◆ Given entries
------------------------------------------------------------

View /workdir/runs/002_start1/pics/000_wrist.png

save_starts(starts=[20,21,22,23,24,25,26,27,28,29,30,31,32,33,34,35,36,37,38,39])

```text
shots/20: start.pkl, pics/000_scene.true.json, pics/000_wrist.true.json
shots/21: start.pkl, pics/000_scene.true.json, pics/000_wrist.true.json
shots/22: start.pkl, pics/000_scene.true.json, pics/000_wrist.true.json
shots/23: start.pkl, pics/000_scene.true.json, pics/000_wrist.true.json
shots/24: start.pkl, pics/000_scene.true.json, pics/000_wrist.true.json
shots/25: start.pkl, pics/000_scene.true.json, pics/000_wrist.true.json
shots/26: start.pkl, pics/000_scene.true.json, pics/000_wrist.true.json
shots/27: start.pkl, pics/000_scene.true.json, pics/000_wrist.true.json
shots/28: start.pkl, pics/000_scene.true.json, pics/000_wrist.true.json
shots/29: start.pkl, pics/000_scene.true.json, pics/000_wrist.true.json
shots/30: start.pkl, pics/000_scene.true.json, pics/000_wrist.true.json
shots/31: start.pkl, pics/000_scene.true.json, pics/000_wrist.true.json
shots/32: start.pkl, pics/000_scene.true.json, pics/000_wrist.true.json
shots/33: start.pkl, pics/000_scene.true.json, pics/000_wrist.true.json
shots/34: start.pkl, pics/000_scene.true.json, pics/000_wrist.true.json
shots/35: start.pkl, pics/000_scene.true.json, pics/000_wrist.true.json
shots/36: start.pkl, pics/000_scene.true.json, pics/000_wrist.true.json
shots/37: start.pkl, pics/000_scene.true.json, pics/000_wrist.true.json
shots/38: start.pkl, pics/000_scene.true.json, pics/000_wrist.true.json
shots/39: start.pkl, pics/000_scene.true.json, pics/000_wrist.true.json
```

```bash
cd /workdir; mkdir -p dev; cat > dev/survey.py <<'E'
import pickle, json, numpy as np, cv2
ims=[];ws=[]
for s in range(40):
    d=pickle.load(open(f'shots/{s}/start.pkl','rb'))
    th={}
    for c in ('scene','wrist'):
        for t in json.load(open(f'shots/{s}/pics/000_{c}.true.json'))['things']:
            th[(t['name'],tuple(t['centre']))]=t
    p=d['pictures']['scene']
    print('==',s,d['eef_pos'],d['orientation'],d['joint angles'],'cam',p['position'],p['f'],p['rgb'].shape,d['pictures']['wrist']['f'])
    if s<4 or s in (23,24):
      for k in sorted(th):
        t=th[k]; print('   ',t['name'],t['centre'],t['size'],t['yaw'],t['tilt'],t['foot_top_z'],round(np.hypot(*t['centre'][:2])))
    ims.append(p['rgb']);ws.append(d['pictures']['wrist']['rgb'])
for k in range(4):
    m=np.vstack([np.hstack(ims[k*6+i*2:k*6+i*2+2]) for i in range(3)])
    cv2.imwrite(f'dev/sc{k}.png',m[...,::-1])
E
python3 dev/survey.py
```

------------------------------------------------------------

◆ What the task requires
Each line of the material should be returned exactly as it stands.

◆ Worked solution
View /workdir/runs/002_start1/pics/000_wrist.png

save_starts(starts=[20,21,22,23,24,25,26,27,28,29,30,31,32,33,34,35,36,37,38,39])

```text
shots/20: start.pkl, pics/000_scene.true.json, pics/000_wrist.true.json
shots/21: start.pkl, pics/000_scene.true.json, pics/000_wrist.true.json
shots/22: start.pkl, pics/000_scene.true.json, pics/000_wrist.true.json
shots/23: start.pkl, pics/000_scene.true.json, pics/000_wrist.true.json
shots/24: start.pkl, pics/000_scene.true.json, pics/000_wrist.true.json
shots/25: start.pkl, pics/000_scene.true.json, pics/000_wrist.true.json
shots/26: start.pkl, pics/000_scene.true.json, pics/000_wrist.true.json
shots/27: start.pkl, pics/000_scene.true.json, pics/000_wrist.true.json
shots/28: start.pkl, pics/000_scene.true.json, pics/000_wrist.true.json
shots/29: start.pkl, pics/000_scene.true.json, pics/000_wrist.true.json
shots/30: start.pkl, pics/000_scene.true.json, pics/000_wrist.true.json
shots/31: start.pkl, pics/000_scene.true.json, pics/000_wrist.true.json
shots/32: start.pkl, pics/000_scene.true.json, pics/000_wrist.true.json
shots/33: start.pkl, pics/000_scene.true.json, pics/000_wrist.true.json
shots/34: start.pkl, pics/000_scene.true.json, pics/000_wrist.true.json
shots/35: start.pkl, pics/000_scene.true.json, pics/000_wrist.true.json
shots/36: start.pkl, pics/000_scene.true.json, pics/000_wrist.true.json
shots/37: start.pkl, pics/000_scene.true.json, pics/000_wrist.true.json
shots/38: start.pkl, pics/000_scene.true.json, pics/000_wrist.true.json
shots/39: start.pkl, pics/000_scene.true.json, pics/000_wrist.true.json
```

```bash
cd /workdir; mkdir -p dev; cat > dev/survey.py <<'E'
import pickle, json, numpy as np, cv2
ims=[];ws=[]
for s in range(40):
    d=pickle.load(open(f'shots/{s}/start.pkl','rb'))
    th={}
    for c in ('scene','wrist'):
        for t in json.load(open(f'shots/{s}/pics/000_{c}.true.json'))['things']:
            th[(t['name'],tuple(t['centre']))]=t
    p=d['pictures']['scene']
    print('==',s,d['eef_pos'],d['orientation'],d['joint angles'],'cam',p['position'],p['f'],p['rgb'].shape,d['pictures']['wrist']['f'])
    if s<4 or s in (23,24):
      for k in sorted(th):
        t=th[k]; print('   ',t['name'],t['centre'],t['size'],t['yaw'],t['tilt'],t['foot_top_z'],round(np.hypot(*t['centre'][:2])))
    ims.append(p['rgb']);ws.append(d['pictures']['wrist']['rgb'])
for k in range(4):
    m=np.vstack([np.hstack(ims[k*6+i*2:k*6+i*2+2]) for i in range(3)])
    cv2.imwrite(f'dev/sc{k}.png',m[...,::-1])
E
python3 dev/survey.py
```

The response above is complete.